In 2023, Gov. Andy Beshear, Democrat of Kentucky, was running for re-election in the deep-red state and released an ad featuring Hadley Duvall, who was raped and impregnated by her stepfather as a 12-year-old girl. The ad attacked his opponent for supporting the state’s newly enacted abortion ban without exceptions for rape, incest and the life of the mother. Ms. Duvall, now a young woman, expressed horror that today she would have been forced to carry her rapist’s child.

When the campaign tested the impact of the ad, it found that Mr. Beshear gained the most ground not among women, but with traditionally conservative voters, including men without a four-year degree, older voters and those living in more rural areas of the state.

“All these demographic groups that skew against Democrats, that was where folks moved the most,” said Eric Hyers, Mr. Beshear’s campaign manager. “That kind of ad is just going to have more of an impact than a faceless narrator making a standard pro-choice argument to you.”

The Harris campaign wants to take those stories to the front porches of battleground voters.

In Wisconsin, campaign volunteers learned from the example of Kate Cox, who became a high-profile abortion rights activist after she sued Texas for the right to terminate her nonviable pregnancy. Since then, she has become a prominent surrogate for the Harris effort, campaigning across the country, helping to train other volunteers and even announcing that she was pregnant again during the delegate roll call at the party’s national convention.

Ms. Cox said she had become friends — sharing meals and texting — with some of the other women who have become prominent speakers on the issue, including Amanda Zurawski, who also sued Texas over its abortion laws and told her story from the convention stage, too.

Recounting her diagnosis of a fatal genetic condition and leaving the state for abortion care never gets easier, Ms. Cox said in an interview. But she told the Wisconsin volunteers that she had found a purpose in her pain: electing Ms. Harris.

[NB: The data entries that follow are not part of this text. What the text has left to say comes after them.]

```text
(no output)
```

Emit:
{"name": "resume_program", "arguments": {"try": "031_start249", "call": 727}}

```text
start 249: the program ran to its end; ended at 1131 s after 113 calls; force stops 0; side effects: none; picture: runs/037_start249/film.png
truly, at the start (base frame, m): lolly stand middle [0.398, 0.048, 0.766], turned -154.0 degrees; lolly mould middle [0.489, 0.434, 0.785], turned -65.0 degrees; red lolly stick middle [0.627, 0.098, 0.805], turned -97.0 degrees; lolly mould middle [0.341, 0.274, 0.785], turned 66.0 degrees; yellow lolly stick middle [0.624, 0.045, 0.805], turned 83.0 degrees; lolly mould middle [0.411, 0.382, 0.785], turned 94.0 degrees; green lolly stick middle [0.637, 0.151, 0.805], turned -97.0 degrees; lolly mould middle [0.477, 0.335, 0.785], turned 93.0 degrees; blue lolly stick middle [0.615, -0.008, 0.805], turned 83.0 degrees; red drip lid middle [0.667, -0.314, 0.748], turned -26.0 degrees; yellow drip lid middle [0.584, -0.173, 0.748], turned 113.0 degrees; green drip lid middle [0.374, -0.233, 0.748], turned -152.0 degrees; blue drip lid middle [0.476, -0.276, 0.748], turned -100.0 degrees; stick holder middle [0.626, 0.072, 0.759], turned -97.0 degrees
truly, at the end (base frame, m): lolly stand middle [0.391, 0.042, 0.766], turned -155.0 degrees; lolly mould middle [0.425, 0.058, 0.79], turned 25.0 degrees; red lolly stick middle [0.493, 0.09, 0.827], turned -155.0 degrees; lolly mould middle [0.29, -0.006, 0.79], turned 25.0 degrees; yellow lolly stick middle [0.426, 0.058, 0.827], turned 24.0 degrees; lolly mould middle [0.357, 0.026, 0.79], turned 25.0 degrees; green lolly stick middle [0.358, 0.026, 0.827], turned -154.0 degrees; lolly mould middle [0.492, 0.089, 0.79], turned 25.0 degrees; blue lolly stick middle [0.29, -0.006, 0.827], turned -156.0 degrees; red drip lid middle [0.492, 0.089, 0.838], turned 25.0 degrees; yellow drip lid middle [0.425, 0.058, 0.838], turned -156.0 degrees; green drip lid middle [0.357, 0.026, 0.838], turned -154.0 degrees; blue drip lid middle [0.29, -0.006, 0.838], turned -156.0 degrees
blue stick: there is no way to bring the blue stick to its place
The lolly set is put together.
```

“I went from feeling alone to feeling part of a movement, a movement across our country that is turning our pain into action and we are being heard,” she said.

After Ms. Cox spoke, Ms. Rasin, the campaign organizer, walked the volunteers through the campaign’s messaging on abortion rights and the contrast with Mr. Trump that they were making on the campaign trail.

Then, it was time for the main work of the training. Participants spent a few minutes writing down their own stories, creating a kind of testimony about their experiences with pregnancy, birth and abortion rights.

After that, speaking in pairs, the women shared stories of missed periods and miscarriages, back-alley abortions and sexual assaults.

Ms. Rasin called the participants back to attention to direct them to download the campaign’s organizing app, where they could find ways to canvass voters.

Sandy Geier, a 61-year-old retired copywriter, described sitting in an exam room more than three decades ago and receiving the news that she had an ectopic pregnancy.

“My right to an abortion was something that I never thought about back then because I wasn’t wishing for an abortion — I was wishing for a child,” she said. “I’m here today because of a right that I took for granted.”

As the volunteers scrolled through the program on their phones, Carly Eaton, a mother of two young daughters, began to cry. She recalled the pain she felt going into the emergency room alone to comply with Covid restrictions when she experienced her own miscarriage in 2020.

Ms. Eaton, 38, planned to spend the remaining few weeks before Election Day campaigning for Ms. Harris, following a version of the script that she learned in the training.

“Having gone through a miscarriage, and understanding how that feels, makes it feel really personal,” said Ms. Eaton, who lives in Waunakee, a suburb of Madison. “This is about me and what I can do and what my daughters can do.”